Les Springboks ont remporté leur troisième coupe du monde samedi, après leurs exploits de 1995 et 2007, mais pour la première fois avec un capitaine noir.

La victoire des Springboks en finale, à point nommé dans une Afrique du Sud meurtrie

JOHANNESBURG — L’éclatante victoire des Springboks au Mondial de rugby, emmenés pour la première fois par un capitaine noir, Siya Kolisi, intervient à point nommé pour l’Afrique du Sud, en pleine turbulences économiques et sociales, une «euphorie» sportive sur laquelle le gouvernement voudrait bien capitaliser.
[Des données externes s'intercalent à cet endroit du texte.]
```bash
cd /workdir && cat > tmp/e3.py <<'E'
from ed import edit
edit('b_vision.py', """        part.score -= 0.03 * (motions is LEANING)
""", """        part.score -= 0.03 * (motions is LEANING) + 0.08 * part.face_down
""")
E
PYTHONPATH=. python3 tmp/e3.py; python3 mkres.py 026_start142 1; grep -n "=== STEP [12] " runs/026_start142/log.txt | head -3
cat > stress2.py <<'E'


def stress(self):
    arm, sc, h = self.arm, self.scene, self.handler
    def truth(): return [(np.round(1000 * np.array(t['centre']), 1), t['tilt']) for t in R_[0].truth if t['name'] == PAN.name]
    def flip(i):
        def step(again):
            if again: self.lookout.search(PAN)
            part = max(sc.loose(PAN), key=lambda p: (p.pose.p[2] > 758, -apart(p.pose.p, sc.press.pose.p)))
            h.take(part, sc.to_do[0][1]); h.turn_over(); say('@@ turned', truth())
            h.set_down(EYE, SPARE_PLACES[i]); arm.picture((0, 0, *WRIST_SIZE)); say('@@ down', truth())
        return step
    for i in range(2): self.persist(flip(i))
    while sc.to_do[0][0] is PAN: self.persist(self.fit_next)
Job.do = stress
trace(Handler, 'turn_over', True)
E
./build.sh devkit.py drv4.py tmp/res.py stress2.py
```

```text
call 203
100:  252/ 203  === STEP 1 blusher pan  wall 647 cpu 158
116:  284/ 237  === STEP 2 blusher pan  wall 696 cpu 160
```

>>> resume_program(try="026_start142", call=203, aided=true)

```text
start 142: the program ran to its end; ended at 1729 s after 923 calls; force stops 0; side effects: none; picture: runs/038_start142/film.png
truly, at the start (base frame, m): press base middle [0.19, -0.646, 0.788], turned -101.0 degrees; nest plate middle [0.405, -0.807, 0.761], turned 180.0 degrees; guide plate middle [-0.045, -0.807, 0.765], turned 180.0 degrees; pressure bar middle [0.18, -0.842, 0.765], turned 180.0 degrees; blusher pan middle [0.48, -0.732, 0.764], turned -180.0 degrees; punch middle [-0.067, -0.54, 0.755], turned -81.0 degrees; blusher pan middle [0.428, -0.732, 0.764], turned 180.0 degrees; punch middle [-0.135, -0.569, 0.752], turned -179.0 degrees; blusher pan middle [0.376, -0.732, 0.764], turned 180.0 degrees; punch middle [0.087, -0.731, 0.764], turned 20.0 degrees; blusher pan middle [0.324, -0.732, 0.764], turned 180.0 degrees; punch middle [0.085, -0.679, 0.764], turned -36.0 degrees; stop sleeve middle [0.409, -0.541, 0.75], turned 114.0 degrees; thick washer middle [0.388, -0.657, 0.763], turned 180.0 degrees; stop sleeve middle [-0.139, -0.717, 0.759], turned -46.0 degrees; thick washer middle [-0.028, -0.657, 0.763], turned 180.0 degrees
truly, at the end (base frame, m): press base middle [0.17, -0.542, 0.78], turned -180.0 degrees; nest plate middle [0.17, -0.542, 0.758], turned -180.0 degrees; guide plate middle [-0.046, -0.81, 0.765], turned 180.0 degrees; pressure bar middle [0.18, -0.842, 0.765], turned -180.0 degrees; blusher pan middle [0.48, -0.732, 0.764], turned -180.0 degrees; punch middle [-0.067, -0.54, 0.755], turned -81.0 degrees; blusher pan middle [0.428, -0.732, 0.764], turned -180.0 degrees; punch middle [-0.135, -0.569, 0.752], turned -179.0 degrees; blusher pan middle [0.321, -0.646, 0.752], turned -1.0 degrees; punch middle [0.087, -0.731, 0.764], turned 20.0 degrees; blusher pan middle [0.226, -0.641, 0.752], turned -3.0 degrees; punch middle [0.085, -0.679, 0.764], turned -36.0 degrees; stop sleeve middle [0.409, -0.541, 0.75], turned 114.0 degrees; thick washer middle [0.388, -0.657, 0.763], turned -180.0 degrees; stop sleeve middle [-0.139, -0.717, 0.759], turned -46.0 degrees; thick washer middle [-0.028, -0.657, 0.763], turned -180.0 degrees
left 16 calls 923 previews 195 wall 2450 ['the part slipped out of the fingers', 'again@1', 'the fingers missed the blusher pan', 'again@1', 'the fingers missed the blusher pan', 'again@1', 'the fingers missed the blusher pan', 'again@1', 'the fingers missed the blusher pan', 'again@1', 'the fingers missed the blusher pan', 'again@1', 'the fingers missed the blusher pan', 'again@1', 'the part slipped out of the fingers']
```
«Quelle formidable réussite, Siya Kolisi […]et tous les joueurs. Vous avez fait beaucoup plus que remporter la coupe du monde de rugby. Vous avez restauré la foi d’une nation qui doute d’elle-même», a résumé le très respecté Desmond Tutu, prix Nobel de la paix.

«Si on croit en soi, ses rêves peuvent devenir réalité, a-t-il assuré. Aujourd’hui, notre père, Nelson Mandela (premier président noir sud-africain), sourit depuis le paradis».

Car non seulement les Springboks ont remporté leur troisième coupe du monde samedi, après leurs exploits de 1995 et 2007, mais ils l’ont décrochée avec un capitaine noir.

Une première hautement symbolique dans un pays où les Noirs étaient interdits de participer à l’équipe nationale de rugby pendant les pires heures du régime raciste de l’apartheid, officiellement tombé en 1994.

«Puisse ce moment [...] inspirer notre nation pour construire l’Afrique du Sud rêvée» par Nelson Mandela, a estimé la fondation de l’ancien président, alors que les vieux démons du racisme continuent d’empoisonner l’Afrique du Sud.

Cette victoire est «un exemple parfait de ce que nous pouvons réussir quand on est unis», a-t-elle ajouté.

Après le coup de sifflet final samedi au Japon, Siya Kolisi, le gamin du township devenu héros, n’a pas dit autre chose, sortant, fait rarissime, de son discours purement sportif.

«Nous avons tellement de problèmes dans notre pays, mais nous avons une telle équipe. Nous venons d’origines différentes, de races différentes, mais nous nous sommes rassemblés avec un but unique et nous voulions l’atteindre», a-t-il déclaré.

«Ça montre que si on tire tous dans le même sens, on peut réussir quelque chose», a-t-il conclu son message qui va bien au-delà de la prouesse sportive.

«Histoire incroyable»

«Nous avons besoin de ce genre de positivité dans notre pays», s’est réjoui l’ancien capitaine des Springboks Jean De Villiers, évoquant les problèmes politiques et économiques de son pays.

«Soudain, nous nous sentons tellement mieux en Afrique du Sud. C’est tout simplement incroyable», s’est-il exclamé.

Une «euphorie» dont le président sud-africain Cyril Ramaphosa voudrait bien profiter.

«L’esprit d’unité démontrée pendant la coupe du monde nous montre que l’Afrique du Sud peut surmonter les défis, grâce à la détermination et le travail ensemble», a assuré le gouvernement. «Nous sommes  #PlusFortsEnsemble».

Car cette victoire ne pouvait pas mieux tomber dans un pays où s’accumulent depuis plusieurs années les mauvaises nouvelles: croissance molle, chômage endémique (29 %), très fortes inégalités et criminalité rampante (58 meurtres par jour).

«En Afrique du Sud, a expliqué samedi l’entraîneur des Springboks Rassie Erasmus, la pression, c’est de ne pas avoir de boulot, c’est d’avoir un proche qui se fait tuer... Le rugby ne devrait pas créer de pression, mais plutôt de l’espoir».

Et de l’espoir, le rugby en a suscité beaucoup depuis ce week-end. Notamment avec le fabuleux destin de Siya Kolisi.

«Quand j’étais enfant, la seule chose à laquelle je pensais était de savoir quand j’aurai mon prochain repas», a expliqué, sur le terrain, le capitaine tout juste couronné.

«C’est incroyable de voir une histoire comme celle de Siya», a souligné l’ancienne vedette du rugby sud-africain Bryan Habana. Et voir en plus «un gars galvaniser une équipe qui ne semblait pas pouvoir gagner il y a dix-huit mois, c’est extraordinaire !»

«Il est de la responsabilité» de l’Afrique du Sud de «prendre exemple sur les Boks et de mettre de côté ses querelles insignifiantes», a exhorté le journal Sunday Independent. Dans le cas contraire, a prévenu le Sunday Times, «le pays s’achemine vers un avenir lugubre».